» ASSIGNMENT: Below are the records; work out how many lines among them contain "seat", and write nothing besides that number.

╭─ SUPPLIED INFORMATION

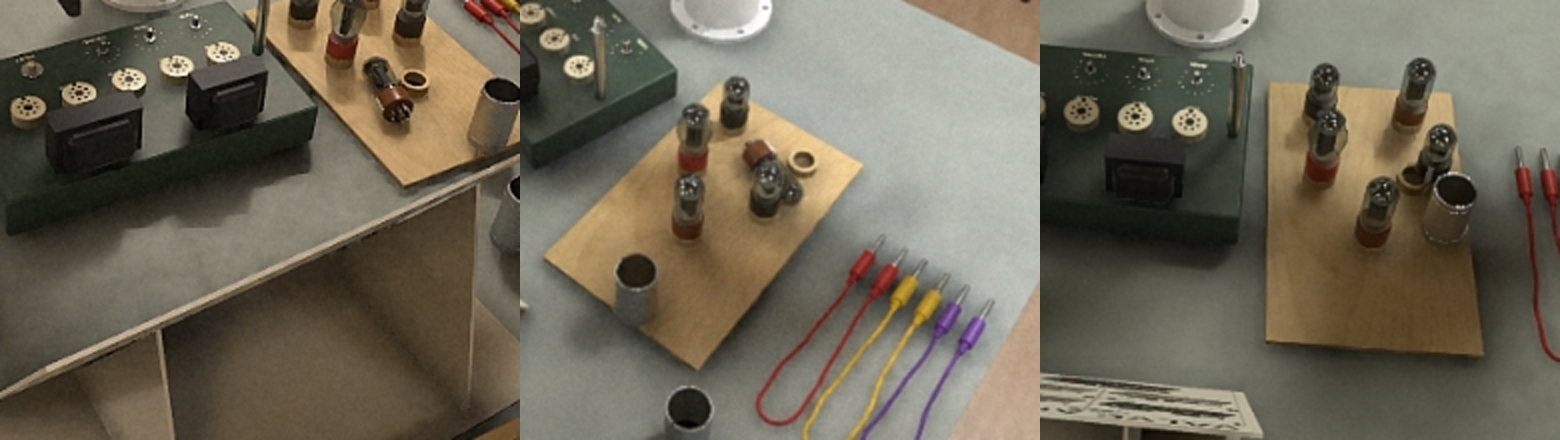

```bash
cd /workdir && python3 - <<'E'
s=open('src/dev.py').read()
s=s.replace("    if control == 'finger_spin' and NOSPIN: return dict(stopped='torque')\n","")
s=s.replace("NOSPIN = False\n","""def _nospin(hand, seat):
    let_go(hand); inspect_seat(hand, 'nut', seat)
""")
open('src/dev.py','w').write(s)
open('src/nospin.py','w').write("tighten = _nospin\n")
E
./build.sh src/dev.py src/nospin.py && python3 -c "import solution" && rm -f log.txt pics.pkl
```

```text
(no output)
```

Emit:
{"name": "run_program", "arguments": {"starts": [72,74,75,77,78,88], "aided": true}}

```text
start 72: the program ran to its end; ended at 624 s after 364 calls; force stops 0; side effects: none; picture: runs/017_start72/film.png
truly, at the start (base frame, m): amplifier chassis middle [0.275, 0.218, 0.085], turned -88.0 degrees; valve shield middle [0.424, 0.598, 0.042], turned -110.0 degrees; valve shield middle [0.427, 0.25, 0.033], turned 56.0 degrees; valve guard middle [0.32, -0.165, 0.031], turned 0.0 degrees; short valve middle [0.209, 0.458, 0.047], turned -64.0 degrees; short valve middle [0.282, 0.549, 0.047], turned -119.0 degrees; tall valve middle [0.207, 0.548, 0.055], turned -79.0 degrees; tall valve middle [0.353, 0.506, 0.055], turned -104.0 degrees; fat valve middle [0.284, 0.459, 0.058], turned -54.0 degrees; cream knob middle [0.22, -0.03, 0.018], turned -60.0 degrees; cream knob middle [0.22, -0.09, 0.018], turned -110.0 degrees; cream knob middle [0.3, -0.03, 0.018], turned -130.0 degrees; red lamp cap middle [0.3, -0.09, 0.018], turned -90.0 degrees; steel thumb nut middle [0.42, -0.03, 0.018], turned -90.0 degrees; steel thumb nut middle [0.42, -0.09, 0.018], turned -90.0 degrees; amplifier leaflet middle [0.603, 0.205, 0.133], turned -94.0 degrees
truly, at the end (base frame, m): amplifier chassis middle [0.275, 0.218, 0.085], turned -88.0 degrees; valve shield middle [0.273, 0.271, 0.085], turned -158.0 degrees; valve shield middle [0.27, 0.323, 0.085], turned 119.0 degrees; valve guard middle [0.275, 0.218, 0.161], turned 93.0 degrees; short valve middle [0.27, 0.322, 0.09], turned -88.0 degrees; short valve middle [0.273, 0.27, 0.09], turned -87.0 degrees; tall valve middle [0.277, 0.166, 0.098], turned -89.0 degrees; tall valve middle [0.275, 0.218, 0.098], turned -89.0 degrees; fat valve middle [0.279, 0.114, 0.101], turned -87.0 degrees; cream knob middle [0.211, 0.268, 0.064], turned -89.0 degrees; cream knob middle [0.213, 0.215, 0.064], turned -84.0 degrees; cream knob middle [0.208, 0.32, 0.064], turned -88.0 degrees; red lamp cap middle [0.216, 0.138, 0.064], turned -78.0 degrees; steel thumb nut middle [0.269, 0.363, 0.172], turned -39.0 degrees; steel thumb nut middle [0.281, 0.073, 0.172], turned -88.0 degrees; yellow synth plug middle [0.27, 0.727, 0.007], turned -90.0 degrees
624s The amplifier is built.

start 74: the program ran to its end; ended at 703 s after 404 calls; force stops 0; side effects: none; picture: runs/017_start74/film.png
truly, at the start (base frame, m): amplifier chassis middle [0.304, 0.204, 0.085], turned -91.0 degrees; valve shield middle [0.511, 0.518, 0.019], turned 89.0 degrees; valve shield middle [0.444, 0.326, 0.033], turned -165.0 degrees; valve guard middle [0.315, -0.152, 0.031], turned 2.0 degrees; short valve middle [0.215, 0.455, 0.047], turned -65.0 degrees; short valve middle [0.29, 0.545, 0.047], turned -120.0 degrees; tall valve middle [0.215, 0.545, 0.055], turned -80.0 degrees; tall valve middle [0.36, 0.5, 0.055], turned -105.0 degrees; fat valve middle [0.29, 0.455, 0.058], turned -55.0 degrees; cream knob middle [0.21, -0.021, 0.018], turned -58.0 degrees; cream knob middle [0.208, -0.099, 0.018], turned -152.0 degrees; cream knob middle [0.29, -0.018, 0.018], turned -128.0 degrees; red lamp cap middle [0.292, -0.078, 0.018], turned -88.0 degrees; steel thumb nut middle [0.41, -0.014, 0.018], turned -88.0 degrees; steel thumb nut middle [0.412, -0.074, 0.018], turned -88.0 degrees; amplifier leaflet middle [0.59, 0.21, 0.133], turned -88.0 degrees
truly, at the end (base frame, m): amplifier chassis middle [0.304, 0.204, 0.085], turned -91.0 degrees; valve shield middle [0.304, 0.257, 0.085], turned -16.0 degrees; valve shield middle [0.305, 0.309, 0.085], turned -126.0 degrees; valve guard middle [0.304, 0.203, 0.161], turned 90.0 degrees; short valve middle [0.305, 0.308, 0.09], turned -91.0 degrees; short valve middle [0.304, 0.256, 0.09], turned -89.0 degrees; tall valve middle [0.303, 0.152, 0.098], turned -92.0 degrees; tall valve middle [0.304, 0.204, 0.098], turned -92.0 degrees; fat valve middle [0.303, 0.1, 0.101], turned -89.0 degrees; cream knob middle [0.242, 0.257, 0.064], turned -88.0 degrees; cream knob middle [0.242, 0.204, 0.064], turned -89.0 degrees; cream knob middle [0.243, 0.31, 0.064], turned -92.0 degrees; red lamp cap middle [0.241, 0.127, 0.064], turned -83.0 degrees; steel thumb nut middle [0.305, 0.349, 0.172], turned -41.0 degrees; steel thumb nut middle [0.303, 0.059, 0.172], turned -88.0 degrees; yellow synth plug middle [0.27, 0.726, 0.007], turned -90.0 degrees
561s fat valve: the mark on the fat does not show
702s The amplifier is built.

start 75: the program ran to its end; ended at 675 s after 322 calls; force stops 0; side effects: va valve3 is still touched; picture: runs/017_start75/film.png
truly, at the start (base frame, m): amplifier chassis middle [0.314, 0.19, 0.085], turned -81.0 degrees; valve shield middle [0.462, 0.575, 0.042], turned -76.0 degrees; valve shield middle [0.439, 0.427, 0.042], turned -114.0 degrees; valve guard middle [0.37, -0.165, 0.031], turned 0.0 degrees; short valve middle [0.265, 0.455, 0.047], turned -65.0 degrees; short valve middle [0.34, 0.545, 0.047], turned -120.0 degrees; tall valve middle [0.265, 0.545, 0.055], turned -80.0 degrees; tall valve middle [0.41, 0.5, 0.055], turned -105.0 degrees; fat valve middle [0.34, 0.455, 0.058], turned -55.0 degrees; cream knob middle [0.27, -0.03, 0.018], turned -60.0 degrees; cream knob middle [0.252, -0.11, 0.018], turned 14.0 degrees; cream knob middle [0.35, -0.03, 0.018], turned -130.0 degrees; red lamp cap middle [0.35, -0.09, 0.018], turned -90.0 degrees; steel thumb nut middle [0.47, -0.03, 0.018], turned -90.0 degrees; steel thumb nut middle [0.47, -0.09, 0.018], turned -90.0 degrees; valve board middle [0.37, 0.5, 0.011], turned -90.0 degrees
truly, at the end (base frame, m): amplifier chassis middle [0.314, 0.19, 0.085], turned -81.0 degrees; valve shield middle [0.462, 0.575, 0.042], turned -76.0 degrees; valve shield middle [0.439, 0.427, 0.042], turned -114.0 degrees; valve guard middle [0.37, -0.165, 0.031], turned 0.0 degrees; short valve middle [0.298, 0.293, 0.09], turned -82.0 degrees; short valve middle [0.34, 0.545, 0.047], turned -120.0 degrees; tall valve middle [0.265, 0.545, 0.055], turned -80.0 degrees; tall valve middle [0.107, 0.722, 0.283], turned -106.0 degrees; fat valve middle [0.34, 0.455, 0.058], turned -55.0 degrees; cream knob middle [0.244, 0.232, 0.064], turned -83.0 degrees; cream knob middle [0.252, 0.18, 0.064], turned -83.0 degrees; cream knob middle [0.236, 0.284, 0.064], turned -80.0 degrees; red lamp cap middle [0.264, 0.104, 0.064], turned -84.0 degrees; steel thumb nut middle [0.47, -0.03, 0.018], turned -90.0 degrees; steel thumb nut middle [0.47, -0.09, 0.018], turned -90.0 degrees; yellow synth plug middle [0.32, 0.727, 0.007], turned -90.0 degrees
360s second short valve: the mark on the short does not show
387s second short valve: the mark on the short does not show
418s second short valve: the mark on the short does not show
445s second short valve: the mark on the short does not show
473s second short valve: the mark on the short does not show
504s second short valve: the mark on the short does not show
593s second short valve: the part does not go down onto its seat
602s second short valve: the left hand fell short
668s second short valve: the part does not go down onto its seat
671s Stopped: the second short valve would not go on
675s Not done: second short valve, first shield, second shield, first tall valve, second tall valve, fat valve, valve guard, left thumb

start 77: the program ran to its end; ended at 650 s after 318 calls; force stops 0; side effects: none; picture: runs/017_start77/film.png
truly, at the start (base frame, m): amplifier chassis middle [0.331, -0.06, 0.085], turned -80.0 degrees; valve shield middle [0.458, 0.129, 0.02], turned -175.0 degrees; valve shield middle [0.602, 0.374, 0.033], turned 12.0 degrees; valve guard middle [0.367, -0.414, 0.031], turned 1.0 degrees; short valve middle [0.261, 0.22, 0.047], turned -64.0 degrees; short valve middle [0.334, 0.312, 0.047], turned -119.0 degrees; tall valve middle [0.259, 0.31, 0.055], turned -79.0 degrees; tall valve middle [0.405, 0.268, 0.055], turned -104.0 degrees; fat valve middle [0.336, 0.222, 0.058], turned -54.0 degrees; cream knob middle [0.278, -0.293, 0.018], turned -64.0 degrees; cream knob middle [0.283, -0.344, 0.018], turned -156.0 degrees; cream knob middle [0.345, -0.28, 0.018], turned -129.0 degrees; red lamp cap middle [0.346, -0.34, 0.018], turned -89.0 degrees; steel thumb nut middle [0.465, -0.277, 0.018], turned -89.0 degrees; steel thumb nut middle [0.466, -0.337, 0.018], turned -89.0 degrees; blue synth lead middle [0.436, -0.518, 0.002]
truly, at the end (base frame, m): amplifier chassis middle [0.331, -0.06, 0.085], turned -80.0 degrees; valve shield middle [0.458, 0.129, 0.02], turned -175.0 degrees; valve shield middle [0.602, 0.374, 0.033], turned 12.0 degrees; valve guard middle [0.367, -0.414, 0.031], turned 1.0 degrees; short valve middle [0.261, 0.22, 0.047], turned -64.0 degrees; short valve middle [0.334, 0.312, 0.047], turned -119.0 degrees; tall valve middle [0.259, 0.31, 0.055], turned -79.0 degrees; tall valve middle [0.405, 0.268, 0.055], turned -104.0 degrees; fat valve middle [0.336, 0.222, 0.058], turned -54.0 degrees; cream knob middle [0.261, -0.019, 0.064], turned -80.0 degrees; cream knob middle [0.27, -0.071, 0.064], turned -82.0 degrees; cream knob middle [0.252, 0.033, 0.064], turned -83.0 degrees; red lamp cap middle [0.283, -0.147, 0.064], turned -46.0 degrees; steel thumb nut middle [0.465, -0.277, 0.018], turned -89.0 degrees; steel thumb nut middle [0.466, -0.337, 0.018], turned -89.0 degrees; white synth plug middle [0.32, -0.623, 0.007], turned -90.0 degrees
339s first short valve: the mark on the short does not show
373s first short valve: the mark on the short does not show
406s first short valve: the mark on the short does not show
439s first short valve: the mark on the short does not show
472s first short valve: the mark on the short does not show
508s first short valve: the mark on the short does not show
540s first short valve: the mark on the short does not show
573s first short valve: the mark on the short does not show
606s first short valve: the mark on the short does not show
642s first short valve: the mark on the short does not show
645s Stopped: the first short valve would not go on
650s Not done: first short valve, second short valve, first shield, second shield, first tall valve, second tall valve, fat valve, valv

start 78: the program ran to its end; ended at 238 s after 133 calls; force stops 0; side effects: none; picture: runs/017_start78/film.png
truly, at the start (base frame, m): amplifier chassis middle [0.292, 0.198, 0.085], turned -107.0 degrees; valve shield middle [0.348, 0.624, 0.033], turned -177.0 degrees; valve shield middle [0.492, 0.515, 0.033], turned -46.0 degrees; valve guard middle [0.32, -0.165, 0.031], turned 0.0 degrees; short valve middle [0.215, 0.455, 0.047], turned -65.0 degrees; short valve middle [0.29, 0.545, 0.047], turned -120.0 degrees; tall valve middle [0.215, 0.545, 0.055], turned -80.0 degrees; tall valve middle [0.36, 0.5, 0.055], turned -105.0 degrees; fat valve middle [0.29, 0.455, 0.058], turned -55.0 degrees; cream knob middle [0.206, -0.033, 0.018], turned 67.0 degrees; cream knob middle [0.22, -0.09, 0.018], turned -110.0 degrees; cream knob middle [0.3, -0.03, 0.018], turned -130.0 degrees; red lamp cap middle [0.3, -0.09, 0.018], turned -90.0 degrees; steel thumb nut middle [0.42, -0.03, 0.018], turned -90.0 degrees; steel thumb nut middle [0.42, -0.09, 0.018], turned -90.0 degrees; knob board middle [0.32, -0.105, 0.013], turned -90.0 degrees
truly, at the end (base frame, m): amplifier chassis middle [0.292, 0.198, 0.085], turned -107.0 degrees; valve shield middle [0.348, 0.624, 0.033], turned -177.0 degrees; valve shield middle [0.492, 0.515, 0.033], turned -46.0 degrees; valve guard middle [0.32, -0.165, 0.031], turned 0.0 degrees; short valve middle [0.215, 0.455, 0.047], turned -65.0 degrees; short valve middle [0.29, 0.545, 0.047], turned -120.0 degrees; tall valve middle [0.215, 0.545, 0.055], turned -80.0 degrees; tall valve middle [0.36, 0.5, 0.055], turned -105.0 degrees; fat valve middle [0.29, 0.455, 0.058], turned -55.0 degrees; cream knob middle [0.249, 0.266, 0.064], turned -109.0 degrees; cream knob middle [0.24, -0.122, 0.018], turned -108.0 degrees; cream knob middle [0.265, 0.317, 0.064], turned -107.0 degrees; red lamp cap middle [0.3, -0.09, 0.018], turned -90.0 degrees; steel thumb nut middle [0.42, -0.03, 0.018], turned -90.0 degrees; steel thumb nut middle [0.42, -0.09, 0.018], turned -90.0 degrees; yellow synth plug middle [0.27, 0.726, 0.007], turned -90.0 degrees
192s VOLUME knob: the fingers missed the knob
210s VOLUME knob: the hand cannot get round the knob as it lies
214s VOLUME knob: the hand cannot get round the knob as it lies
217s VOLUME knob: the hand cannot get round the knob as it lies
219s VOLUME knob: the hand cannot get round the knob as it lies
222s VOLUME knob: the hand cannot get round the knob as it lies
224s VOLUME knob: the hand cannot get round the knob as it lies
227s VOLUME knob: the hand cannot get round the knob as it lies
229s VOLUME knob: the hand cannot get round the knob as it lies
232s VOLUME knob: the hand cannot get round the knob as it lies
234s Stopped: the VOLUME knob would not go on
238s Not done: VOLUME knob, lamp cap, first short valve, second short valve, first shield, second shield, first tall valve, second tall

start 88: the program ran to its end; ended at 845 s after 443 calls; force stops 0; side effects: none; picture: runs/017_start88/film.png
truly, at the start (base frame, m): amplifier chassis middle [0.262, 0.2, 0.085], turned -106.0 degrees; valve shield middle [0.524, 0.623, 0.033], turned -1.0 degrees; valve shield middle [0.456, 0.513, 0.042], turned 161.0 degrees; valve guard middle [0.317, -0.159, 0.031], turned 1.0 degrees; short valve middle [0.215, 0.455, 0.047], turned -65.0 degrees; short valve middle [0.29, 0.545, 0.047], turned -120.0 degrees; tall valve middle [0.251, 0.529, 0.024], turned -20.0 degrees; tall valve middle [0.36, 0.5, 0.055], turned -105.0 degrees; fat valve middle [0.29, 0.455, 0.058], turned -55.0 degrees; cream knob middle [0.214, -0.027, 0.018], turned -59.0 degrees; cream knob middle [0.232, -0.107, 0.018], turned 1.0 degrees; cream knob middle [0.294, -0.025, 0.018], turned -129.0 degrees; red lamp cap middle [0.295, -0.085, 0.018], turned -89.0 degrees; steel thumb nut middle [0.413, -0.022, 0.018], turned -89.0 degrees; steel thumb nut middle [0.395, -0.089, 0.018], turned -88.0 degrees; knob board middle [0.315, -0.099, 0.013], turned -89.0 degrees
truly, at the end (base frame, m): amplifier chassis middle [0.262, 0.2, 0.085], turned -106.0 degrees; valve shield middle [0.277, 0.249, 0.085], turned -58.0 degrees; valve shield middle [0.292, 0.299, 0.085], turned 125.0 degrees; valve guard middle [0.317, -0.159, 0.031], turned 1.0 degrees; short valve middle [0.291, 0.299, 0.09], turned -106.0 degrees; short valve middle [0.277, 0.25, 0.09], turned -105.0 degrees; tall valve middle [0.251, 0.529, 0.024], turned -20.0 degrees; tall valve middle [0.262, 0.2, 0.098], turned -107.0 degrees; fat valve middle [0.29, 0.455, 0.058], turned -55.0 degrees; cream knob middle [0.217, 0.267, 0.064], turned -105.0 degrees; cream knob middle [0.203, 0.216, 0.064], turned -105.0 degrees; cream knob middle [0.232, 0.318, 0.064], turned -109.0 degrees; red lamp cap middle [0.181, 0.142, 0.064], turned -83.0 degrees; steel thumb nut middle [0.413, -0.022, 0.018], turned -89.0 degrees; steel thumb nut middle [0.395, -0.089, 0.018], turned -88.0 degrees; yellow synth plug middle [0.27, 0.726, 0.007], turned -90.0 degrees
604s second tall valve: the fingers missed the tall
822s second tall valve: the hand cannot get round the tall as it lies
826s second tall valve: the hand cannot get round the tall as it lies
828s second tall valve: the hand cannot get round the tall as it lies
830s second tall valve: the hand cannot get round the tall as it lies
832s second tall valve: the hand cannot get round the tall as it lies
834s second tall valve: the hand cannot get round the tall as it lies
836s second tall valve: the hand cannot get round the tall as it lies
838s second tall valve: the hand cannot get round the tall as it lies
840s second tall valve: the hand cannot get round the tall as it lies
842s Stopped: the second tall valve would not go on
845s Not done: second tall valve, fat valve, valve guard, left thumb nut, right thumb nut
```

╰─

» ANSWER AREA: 4